Nikolaus Harnoncourt fundou o Concentus Musicus de Viena em 1953, uma orquestra de câmara dedicada à música do barroco.
Ficou conhecido como um dos mais importantes estudiosos e intérpretes da música antiga, misto de regente e musicólogo, ou pesquisador-artista, debruçado sobre minúcias de partituras e tratados, para reinventar modo mais "autêntico" de se escutar essa música.
Suas gravações das cantatas de Bach, assim como, mais tarde, das sinfonias de Mozart e Haydn, são um modelo de rigor e vigor, liberando as composições do século 18 de formas de interpretação que são as do século seguinte, mas que, até pouco tempo, eram tidas como o modo "natural" de executar a música de todos os períodos.
O princípio básico de encontrar a técnica instrumental adequada e de reimaginar o fraseado e o ritmo de acordo com as convenções de cada época pode ser aplicado não só ao barroco, mas também à música do romantismo e do início do século 20, que já vai tão longe.
Harnoncourt é hoje o regente elogiado das sinfonias de Beethoven, Schumann e Schubert, segundo padrões da nova musicologia.
Apresenta agora sua versão da obra sinfônica de Johannes Brahms (1833-97): quatro sinfonias, as "Variações sobre um Tema de Haydn", a "Abertura Festival Acadêmico" e a "Abertura Trágica", sempre com a Orquestra Filarmônica de Berlim. Outro CD registra sua interpretação do "Concerto para Violino", com o solista Gidon Kremer, e o "Concerto Duplo, para Violino, Violoncelo e Orquestra", com Kremer, Clemens Hagen e a Orquestra do Concertgebouw, de Amsterdã.
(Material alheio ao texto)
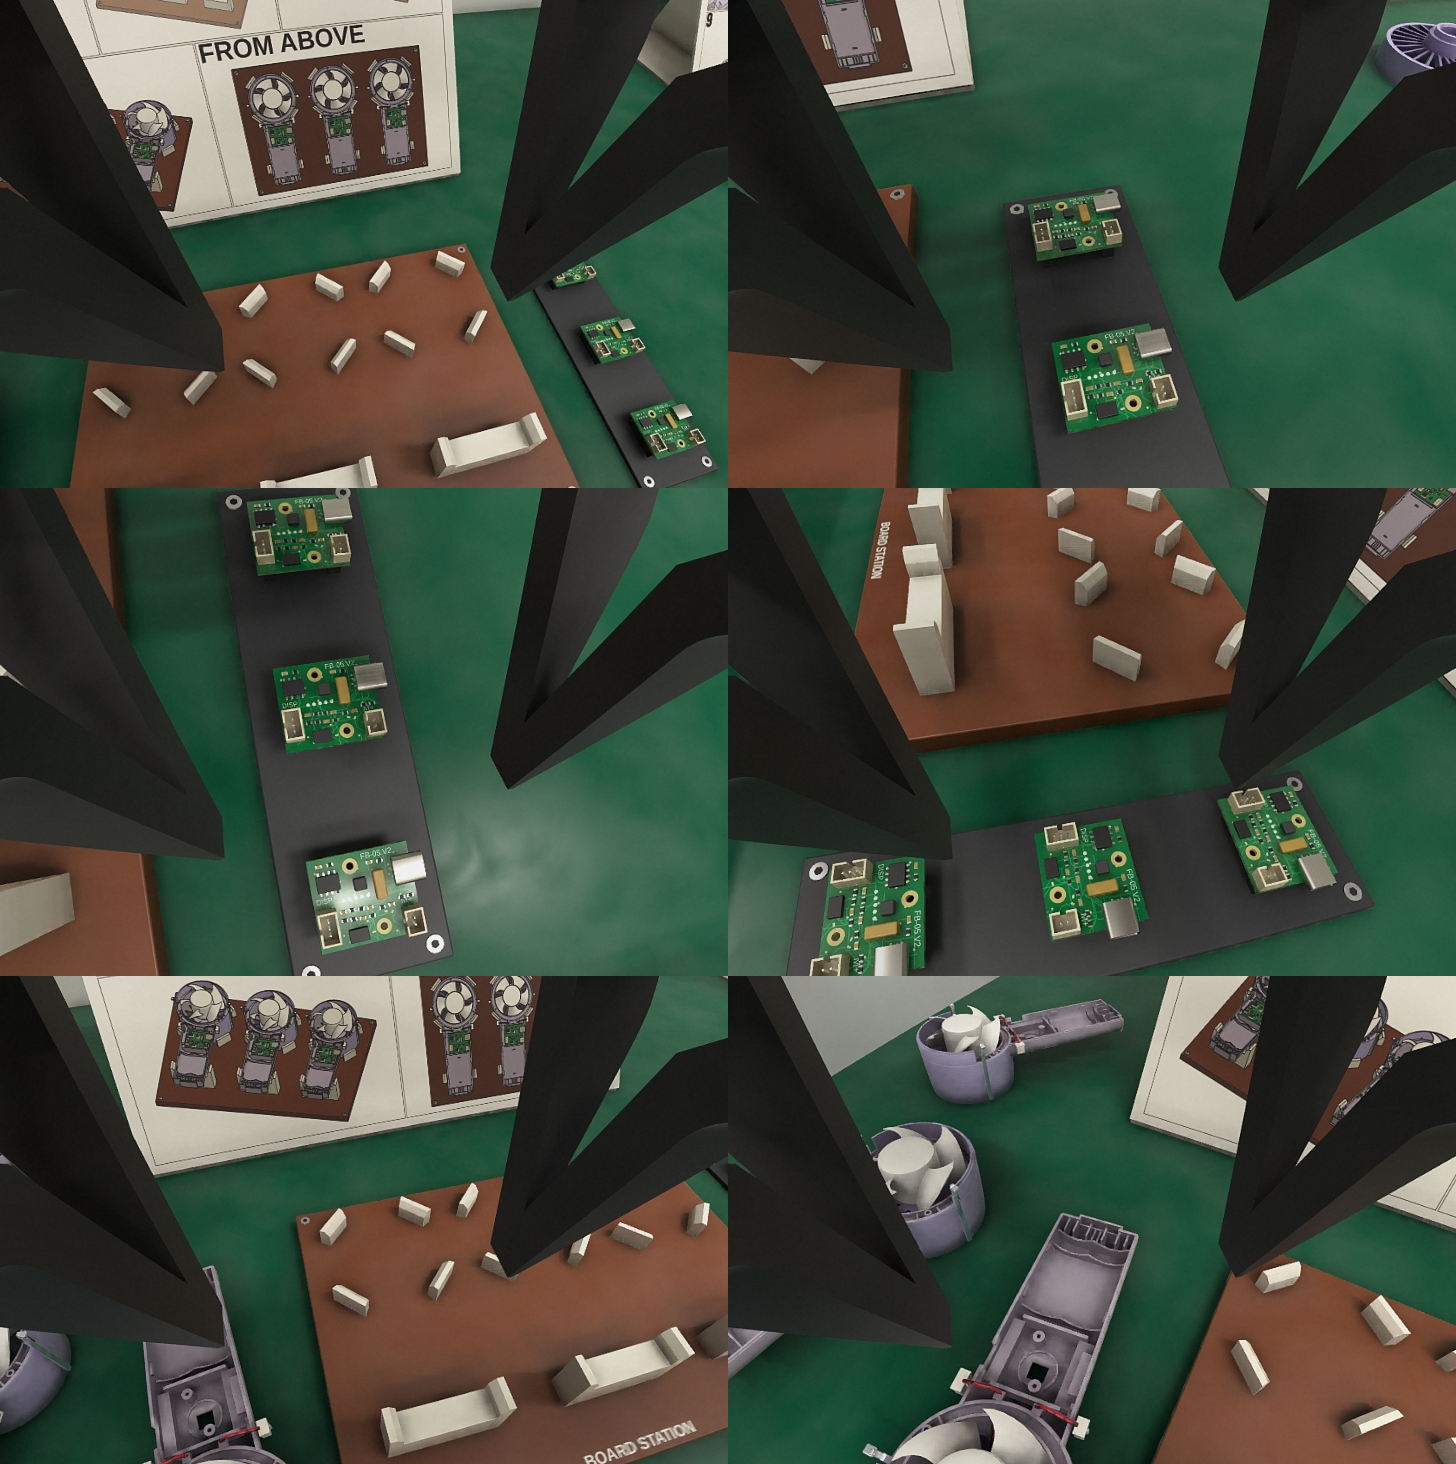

Dizer que as gravações são "interessantes" -mais do que empolgantes, ou comovedoras- pode soar como um clichê conservador, mas talvez não haja outra palavra mais precisa para a combinação de respeito, curiosidade e um certo desapontamento provocado pelo Brahms de Harnoncourt.
A coleção abre com uma interpretação linda das "Variações", traduzidas para o domínio da música de câmara, mas sem perder a compostura de grande orquestra.
O mesmo equilíbrio infelizmente não se sustenta nas sinfonias. Na longa entrevista do encarte, Harnoncourt fala do esforço para reencontrar uma "simplicidade" em Brahms, "como quem retira a pátina de estátuas antigas ou velhas peças de mobília".
Na prática, isso significa reduzir os "excessos" de expressividade, costumeiros na performance. Mas o paradoxo é que, nesse caso ao menos, não são excessos: são o estilo apropriado de uma música no centro do repertório romântico.
Brahms pode ser o compositor "progressista" laudado por Schoenberg num ensaio exemplar ("Estilo e Idéia"), o mestre consumado da lógica musical, de uma arquitetura do texto da composição. Nem por isso tem muito a ganhar com essa nova música leve, transparente, conforme à redação medida de notas e silêncios.
É um verdadeiro choque escutar o início da "Sinfonia nš 1", com os famosos golpes de tímpano, sob os acordes imensos da orquestra, todo um espaço que se abre como uma paisagem descomunal, reduzidos a um andamento e temperamento de passeio.
"Uma bomba no telhado é sinal de melhoria", dizia a poeta Emily Dickinson. Mas nesse caso a maioria dos ouvintes provavelmente não vai concordar, e nem todos são conservadores. Vale o mesmo para a interpretação dos concertos: claríssima, aberta, sem escamotear nada, com o sentido mais preciso de direção. É uma gravação para se ter no acervo e comparar com as outras, mas não deve ser a favorita de ninguém.
Tudo somado, é bom ter em mente a frase de Emily Dickinson. De um ponto de vista pedagógico, pelo menos, ainda é preferível escutar um Brahms novo, mais ou menos convincente de acordo com as convicções musicológicas de cada um, a regravar as sinfonias como todo mundo já ouviu.
Mas cabe indicar o lançamento, discreto, com uma orquestra menos prestigiosa -a Scottish Chamber Orchestra-, da integral das sinfonias de Brahms regidas por Charles Mackerras (Telarc). A combinação de rigor e vigor, nesse caso, tem um resultado quase oposto ao de Harnoncourt: um Brahms de câmara, também, mas com toda a paixão e os excessos da sinfonia.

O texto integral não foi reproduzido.